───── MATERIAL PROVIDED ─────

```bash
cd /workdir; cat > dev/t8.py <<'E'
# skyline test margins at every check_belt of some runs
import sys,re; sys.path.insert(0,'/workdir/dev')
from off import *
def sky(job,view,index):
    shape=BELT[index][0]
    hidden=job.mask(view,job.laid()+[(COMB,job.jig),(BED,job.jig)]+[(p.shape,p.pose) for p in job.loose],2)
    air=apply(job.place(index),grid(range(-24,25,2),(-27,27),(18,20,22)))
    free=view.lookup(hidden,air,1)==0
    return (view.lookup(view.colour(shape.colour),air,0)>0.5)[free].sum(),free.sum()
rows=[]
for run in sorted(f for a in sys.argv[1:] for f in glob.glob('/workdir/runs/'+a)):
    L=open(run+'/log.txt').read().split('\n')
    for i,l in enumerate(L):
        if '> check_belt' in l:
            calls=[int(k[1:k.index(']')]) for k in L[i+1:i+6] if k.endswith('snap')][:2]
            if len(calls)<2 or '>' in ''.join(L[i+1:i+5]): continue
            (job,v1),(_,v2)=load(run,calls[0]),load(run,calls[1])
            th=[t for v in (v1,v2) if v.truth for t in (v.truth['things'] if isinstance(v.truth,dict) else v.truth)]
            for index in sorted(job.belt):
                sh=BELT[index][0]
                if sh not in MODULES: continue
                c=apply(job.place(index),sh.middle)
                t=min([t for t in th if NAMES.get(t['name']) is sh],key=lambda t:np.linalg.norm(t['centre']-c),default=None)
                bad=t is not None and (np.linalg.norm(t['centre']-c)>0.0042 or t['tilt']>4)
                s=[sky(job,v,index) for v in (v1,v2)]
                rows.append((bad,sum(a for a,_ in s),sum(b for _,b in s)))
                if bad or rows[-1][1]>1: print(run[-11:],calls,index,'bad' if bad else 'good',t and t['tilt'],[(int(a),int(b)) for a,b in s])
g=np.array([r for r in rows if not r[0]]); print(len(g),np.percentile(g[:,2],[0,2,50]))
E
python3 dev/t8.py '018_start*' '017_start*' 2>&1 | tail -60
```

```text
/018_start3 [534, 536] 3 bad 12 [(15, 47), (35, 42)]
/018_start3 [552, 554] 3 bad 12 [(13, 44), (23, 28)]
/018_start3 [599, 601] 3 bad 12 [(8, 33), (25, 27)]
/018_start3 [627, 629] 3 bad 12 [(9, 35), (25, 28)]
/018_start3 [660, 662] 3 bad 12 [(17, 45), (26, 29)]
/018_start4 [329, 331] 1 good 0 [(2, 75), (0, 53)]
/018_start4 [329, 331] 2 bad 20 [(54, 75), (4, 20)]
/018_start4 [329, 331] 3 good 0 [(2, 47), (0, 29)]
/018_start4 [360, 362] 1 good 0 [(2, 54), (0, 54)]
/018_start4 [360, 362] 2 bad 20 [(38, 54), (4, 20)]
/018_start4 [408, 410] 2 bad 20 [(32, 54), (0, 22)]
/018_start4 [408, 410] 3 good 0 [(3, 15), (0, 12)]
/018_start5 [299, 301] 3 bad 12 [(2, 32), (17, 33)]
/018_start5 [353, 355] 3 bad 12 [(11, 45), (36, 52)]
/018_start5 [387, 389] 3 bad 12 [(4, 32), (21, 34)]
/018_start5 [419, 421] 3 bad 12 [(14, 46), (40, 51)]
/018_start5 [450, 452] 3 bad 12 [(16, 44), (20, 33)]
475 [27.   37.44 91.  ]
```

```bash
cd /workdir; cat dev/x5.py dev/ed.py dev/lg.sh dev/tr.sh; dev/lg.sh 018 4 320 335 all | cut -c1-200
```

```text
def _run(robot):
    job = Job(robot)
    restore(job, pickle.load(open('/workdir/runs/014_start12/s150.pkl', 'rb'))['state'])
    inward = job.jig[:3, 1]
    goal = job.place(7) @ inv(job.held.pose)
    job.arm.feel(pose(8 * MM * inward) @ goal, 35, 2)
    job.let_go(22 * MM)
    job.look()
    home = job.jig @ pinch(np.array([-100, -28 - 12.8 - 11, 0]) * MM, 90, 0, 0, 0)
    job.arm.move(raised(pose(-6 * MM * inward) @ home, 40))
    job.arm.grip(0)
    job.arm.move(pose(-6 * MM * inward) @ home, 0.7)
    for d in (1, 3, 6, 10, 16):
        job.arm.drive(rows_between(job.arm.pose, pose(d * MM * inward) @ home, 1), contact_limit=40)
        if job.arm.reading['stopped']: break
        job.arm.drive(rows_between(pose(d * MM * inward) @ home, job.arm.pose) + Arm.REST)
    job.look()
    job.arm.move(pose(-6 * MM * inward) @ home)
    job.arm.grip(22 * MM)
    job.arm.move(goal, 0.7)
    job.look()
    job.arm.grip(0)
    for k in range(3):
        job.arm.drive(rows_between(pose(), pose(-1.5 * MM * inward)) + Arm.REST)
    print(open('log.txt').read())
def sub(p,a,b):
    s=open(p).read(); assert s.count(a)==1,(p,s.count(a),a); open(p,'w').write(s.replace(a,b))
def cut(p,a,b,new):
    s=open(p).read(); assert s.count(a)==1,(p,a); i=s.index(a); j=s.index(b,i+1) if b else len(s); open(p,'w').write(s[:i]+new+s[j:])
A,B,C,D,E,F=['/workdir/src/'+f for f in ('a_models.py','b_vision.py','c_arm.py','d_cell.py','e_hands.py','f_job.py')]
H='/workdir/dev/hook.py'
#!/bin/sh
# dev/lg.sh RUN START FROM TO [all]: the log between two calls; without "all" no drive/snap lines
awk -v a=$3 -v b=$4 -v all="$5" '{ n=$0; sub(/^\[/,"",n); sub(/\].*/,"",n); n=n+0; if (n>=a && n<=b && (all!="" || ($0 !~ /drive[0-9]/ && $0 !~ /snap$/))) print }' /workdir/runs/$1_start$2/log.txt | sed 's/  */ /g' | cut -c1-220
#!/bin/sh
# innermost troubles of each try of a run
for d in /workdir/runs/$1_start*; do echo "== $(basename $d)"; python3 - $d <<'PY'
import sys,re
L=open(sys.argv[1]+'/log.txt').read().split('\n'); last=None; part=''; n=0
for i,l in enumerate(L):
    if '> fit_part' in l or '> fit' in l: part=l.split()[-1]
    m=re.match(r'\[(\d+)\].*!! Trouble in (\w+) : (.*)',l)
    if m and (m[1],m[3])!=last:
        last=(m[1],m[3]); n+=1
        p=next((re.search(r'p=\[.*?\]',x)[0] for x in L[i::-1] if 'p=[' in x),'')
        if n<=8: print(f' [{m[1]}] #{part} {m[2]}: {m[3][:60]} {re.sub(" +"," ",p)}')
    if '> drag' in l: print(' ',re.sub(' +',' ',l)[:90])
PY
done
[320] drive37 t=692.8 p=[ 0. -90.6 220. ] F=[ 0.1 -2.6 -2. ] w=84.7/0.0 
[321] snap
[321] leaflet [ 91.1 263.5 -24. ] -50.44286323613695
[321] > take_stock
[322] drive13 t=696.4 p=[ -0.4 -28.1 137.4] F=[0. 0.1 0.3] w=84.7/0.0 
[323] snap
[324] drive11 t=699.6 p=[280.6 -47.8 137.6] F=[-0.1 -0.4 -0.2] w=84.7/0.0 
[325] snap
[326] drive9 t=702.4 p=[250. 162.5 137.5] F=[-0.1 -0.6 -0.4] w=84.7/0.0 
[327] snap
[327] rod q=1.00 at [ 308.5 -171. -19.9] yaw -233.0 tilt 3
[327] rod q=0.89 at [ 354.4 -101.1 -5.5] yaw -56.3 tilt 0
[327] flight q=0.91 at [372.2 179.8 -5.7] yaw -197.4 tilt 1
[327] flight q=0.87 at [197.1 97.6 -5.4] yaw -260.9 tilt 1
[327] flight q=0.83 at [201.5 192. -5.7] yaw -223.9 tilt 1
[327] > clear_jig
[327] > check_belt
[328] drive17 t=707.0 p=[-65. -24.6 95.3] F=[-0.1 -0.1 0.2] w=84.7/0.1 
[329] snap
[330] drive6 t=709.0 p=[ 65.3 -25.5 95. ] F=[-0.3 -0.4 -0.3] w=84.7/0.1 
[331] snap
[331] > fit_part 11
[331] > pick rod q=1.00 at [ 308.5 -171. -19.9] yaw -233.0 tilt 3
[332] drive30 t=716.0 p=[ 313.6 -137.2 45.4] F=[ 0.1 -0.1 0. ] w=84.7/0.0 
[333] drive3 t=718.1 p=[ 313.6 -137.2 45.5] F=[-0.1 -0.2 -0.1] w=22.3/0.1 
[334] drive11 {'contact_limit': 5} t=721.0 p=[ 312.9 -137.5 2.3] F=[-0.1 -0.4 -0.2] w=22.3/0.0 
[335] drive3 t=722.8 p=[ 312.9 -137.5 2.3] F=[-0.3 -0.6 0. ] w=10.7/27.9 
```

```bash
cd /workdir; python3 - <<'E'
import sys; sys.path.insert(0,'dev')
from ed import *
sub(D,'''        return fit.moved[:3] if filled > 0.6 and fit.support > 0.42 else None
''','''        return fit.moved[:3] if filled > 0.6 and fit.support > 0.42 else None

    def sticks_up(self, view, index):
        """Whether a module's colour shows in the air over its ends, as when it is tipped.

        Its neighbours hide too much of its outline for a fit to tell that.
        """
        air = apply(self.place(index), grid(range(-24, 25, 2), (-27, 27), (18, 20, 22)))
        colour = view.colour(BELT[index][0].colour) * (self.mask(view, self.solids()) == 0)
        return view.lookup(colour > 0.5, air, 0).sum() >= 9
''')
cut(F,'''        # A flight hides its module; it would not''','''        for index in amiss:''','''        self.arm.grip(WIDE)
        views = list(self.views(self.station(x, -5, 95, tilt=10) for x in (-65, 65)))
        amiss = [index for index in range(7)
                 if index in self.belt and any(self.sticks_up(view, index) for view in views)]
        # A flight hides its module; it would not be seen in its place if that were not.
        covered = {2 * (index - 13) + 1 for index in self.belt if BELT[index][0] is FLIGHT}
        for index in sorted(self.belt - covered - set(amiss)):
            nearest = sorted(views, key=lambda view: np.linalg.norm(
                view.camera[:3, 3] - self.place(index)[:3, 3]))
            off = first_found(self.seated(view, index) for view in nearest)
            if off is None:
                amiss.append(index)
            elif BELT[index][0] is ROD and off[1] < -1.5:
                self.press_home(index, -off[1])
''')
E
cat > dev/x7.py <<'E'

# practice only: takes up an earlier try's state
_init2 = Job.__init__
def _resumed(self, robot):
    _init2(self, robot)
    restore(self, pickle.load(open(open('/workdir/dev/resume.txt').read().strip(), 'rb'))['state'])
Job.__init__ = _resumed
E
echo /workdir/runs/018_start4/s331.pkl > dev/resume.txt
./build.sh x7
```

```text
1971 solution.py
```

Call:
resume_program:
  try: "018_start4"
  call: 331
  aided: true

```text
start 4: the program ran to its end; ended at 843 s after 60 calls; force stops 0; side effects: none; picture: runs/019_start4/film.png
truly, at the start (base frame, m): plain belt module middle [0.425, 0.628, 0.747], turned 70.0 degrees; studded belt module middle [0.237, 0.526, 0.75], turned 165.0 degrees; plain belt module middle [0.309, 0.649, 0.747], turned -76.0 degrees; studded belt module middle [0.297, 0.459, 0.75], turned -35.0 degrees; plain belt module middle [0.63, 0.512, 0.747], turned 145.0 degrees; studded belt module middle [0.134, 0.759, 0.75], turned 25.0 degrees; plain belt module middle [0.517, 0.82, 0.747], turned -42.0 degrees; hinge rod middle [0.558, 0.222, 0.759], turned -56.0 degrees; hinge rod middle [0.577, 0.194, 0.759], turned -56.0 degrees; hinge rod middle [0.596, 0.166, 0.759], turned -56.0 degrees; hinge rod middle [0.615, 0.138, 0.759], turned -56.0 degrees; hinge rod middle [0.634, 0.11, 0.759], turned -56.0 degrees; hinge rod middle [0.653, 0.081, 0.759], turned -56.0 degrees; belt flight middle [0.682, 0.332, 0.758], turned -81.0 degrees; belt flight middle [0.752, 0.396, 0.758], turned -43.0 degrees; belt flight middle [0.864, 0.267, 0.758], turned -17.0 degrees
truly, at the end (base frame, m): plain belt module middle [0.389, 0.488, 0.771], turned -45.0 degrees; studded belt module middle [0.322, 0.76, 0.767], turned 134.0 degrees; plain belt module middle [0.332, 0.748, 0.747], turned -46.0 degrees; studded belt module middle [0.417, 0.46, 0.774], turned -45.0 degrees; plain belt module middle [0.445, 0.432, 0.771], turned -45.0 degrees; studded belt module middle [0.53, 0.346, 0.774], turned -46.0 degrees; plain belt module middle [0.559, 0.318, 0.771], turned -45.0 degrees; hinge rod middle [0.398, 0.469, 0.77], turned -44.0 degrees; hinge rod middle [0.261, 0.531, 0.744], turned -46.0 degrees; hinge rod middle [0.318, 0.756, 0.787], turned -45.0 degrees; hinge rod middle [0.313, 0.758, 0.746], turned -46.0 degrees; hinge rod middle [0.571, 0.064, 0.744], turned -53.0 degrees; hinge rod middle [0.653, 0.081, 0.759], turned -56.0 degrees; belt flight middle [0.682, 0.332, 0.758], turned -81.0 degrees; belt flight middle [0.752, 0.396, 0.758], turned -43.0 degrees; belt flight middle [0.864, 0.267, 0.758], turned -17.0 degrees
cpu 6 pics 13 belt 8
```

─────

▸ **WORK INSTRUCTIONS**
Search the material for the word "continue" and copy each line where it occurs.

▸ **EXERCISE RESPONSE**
            if len(calls)<2 or '>' in ''.join(L[i+1:i+5]): continue
                if sh not in MODULES: continue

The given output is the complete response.